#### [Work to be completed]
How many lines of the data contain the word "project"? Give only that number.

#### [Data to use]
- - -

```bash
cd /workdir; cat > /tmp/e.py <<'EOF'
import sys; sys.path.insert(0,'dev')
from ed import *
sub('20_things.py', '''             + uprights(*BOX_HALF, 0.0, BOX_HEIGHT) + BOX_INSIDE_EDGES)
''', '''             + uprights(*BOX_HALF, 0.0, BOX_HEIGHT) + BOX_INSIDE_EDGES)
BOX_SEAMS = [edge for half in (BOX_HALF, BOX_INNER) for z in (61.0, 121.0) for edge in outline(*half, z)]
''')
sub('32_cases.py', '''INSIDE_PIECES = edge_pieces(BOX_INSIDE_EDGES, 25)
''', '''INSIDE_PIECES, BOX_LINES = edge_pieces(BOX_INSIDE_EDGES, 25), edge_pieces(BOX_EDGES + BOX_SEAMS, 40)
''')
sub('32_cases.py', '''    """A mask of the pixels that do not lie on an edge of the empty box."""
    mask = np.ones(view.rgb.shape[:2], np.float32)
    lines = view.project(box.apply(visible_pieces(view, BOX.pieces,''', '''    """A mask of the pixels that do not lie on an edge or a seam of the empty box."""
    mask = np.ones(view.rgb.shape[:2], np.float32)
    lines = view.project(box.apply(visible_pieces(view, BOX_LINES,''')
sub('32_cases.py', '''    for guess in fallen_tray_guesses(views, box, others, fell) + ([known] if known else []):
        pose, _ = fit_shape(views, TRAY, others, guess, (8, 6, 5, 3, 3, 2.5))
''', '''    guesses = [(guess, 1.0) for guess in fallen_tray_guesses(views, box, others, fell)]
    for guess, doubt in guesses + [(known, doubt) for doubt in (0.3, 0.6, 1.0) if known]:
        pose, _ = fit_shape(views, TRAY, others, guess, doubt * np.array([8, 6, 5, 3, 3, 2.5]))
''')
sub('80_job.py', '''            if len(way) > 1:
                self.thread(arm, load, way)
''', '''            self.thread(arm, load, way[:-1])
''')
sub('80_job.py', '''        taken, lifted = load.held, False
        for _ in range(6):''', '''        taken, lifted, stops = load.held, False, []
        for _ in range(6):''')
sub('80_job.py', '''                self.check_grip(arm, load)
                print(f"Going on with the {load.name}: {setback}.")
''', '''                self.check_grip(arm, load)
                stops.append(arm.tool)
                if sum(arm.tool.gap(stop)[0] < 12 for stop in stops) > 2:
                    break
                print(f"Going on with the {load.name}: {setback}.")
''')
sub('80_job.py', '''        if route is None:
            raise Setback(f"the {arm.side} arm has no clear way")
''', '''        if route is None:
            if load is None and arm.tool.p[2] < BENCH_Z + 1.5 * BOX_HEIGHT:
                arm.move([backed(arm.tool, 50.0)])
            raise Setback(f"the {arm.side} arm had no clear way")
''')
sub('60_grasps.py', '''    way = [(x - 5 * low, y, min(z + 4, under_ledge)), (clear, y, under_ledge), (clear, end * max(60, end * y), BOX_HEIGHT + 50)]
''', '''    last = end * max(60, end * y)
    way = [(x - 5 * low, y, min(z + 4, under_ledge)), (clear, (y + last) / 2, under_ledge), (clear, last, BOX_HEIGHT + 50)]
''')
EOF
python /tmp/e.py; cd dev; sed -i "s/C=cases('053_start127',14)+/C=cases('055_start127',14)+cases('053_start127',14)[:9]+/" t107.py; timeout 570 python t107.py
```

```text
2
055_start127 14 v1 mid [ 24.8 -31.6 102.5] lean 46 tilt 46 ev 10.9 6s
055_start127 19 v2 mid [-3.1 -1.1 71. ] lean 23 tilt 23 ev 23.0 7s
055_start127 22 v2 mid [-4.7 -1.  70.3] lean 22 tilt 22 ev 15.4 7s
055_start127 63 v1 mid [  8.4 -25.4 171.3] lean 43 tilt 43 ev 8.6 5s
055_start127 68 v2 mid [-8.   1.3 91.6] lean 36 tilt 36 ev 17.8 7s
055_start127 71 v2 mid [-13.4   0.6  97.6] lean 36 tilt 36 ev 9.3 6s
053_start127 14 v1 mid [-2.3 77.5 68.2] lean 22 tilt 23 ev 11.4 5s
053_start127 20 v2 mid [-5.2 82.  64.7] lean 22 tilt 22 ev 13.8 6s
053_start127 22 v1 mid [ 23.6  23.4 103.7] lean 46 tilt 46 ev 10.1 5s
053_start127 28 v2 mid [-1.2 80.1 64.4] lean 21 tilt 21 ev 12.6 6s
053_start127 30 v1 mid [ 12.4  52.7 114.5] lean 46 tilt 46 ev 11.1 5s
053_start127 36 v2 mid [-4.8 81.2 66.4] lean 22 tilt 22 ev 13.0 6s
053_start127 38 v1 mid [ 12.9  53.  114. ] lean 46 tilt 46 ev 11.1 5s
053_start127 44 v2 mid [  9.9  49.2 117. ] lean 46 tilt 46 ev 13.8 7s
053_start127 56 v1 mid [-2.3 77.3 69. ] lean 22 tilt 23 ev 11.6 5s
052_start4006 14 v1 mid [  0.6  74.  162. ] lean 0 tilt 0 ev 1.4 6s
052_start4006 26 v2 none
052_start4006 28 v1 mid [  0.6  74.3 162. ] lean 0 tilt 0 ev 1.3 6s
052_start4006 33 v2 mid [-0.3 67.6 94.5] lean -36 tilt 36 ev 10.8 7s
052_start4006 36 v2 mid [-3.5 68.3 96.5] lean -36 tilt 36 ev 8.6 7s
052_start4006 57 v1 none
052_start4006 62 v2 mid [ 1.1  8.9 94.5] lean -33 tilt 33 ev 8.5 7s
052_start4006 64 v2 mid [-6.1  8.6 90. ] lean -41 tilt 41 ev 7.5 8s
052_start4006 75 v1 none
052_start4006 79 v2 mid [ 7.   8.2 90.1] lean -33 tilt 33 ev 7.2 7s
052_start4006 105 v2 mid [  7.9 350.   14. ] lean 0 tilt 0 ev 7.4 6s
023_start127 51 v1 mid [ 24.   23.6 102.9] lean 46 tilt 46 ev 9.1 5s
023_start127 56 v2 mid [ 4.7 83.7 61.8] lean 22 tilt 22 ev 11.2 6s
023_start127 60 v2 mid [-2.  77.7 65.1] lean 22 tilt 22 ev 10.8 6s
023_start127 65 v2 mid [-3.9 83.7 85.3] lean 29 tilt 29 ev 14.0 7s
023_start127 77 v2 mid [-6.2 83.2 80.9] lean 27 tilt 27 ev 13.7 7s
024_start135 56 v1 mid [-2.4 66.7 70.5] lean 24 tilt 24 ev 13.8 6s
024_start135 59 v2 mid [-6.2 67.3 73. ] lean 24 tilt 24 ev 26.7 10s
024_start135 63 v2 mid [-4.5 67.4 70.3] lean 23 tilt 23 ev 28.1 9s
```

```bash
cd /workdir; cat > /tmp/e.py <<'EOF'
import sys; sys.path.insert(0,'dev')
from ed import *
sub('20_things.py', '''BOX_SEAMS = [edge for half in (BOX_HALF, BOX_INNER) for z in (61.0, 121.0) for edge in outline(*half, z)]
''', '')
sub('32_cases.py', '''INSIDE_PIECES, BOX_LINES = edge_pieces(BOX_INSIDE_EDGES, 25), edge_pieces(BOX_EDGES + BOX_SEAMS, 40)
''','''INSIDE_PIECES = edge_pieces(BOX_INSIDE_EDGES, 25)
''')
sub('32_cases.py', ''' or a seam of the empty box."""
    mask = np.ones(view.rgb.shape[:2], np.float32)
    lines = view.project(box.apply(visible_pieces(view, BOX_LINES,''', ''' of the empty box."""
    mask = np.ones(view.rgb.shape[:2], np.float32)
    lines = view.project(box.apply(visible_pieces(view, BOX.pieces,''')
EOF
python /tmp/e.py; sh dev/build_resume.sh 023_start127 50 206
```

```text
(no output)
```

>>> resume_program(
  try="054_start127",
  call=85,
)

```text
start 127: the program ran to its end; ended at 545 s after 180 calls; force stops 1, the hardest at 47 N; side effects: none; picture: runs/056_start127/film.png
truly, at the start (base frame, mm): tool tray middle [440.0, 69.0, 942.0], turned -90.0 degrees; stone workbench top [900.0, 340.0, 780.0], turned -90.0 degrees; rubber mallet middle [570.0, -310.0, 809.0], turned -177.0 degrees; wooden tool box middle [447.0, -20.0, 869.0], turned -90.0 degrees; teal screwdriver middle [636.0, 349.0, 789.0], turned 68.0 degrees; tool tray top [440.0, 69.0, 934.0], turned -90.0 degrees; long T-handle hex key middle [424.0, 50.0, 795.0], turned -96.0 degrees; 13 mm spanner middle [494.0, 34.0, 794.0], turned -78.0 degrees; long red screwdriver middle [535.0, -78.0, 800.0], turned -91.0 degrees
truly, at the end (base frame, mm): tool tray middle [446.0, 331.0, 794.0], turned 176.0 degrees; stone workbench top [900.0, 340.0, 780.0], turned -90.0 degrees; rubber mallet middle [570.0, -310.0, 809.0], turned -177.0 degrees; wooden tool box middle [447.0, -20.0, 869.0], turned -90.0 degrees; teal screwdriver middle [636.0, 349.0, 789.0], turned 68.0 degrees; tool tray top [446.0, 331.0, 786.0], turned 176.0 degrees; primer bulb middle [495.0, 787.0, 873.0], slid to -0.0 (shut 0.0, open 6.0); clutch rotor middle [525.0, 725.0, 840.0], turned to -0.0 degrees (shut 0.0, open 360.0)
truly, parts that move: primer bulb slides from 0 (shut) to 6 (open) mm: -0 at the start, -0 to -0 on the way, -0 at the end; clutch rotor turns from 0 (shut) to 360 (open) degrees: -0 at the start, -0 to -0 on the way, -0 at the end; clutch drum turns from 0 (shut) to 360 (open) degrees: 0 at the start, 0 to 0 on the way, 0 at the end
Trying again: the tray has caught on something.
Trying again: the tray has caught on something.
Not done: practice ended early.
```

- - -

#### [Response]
4